Frenético, trató de recobrar la horizontalidad. Su mochila pesaba demasiado y no era un peso muy hidrodinámico. Picando de proa, alzó las manos por encima de la cabeza y buscó golpear el lecho del río. Ya no sabía qué dirección era arriba; lanzó furiosos manotazos a la nada, viendo sombras difusas que corrían peligrosamente cerca de su cabeza, y de repente encontró tierra.

El remo se clavó en algo parecido a un inconsistente montón de gravilla. Evan golpeó de nuevo y encontró una mínima resistencia: la reacción lo catapultó hacia la zona de agua clara, dando vueltas en espiral mientras el menor peso de la lancha buscaba su lugar en el equilibrio hidrodinámico de la corriente.

No supo cómo, de repente estuvo fuera del agua. Y otra vez dentro. Aunque no podría asfixiarse —aún llevaba puesta la máscara—, cualquier golpe contra el margen de la cuenca resultaría fatal.

Al poco rato, logró mantener la lancha estable. Remaba enardecidamente, atravesando murallas blancas y espumosas. Tras una de éstas, el río desapareció.

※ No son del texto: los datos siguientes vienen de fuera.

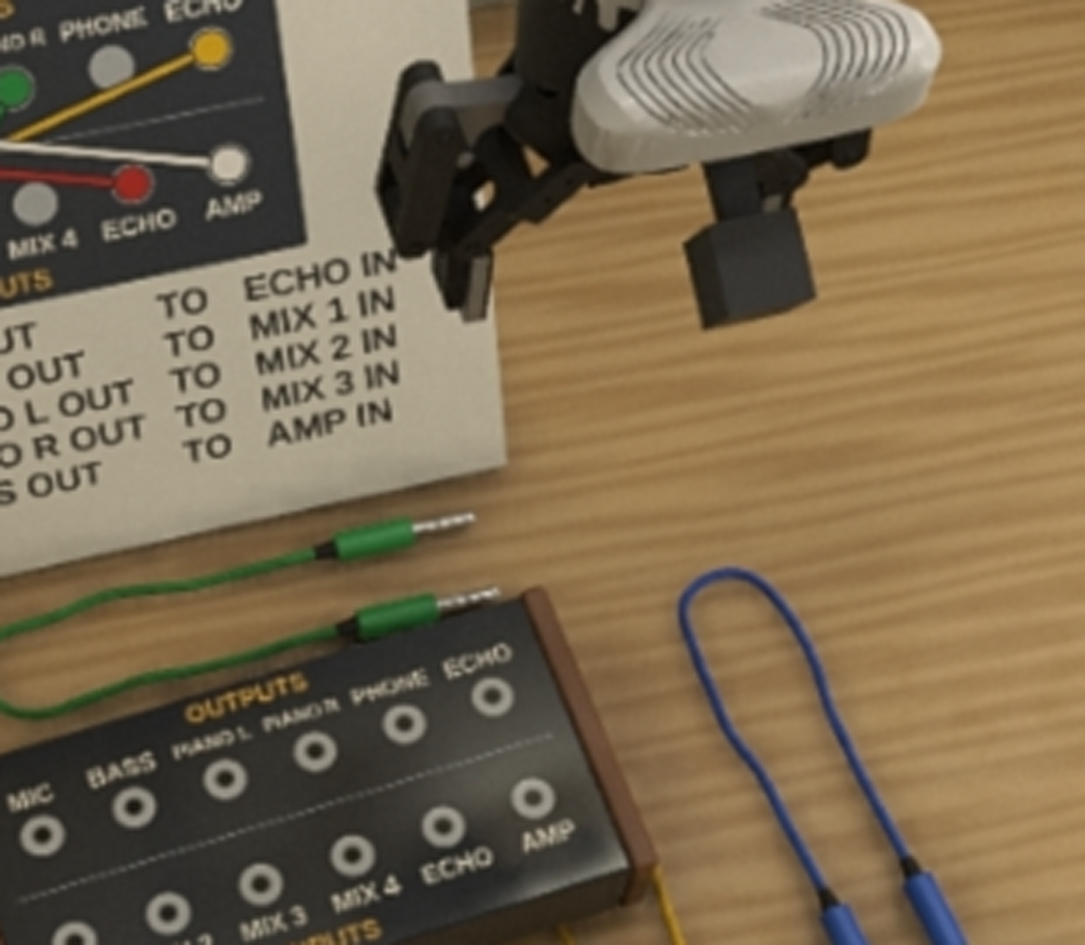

Evan gritó. El kayak perdió apoyo y voló por los aires una distancia indeterminada, cayendo por una cascada muchos metros hasta encontrar de nuevo el agua, donde se clavó como un proyectil.

Evan salió a la superficie y palpó la lancha para asegurarse que aún la tenía debajo. Estaba. Con furia, la obligó a abandonar el cauce principal y, en un remanso de tranquilidad que apareció entre unos troncos flotantes, miró hacia atrás.

Había rebasado la entalladura saltando por la cascada principal.

En algún momento de su alocado periplo submarino debía de haber regresado a la corriente central, y se había lanzado hacia la cascada creyendo que aún permanecía en el tributario.

Era increíble que aún siguiera vivo. Se disponía a comprobar el equipo cuando vio a Sandra en la lejanía. La joven estaba salvando los últimos meandros del afluente y se acercaba a él con lentitud. El soldado agitó una mano en el aire, gritando:

—¡Sandra, aquí!

—¡Au! —dijo una voz junto a su oído. La silueta de la chica se llevó una mano a la cabeza—. No hace falta que grites, te oigo perfectamente. ¿Cómo has llegado antes que yo?

Se giró mirando a la cascada.

—Es una larga historia.

Se reunieron en el cauce principal y entrechocaron los remos a modo de saludo. La expresión de la joven, sin embargo, se congeló en un rictus de preocupación.

—¿Qué ocurre? —se extrañó Evan. Luego miró a su espalda, y vio que la mochila, aquella donde guardaba el instrumental que Sturglass les había prestado para intentar reactivar la antena de la nave, estaba rasgada y había perdido gran parte de su contenido.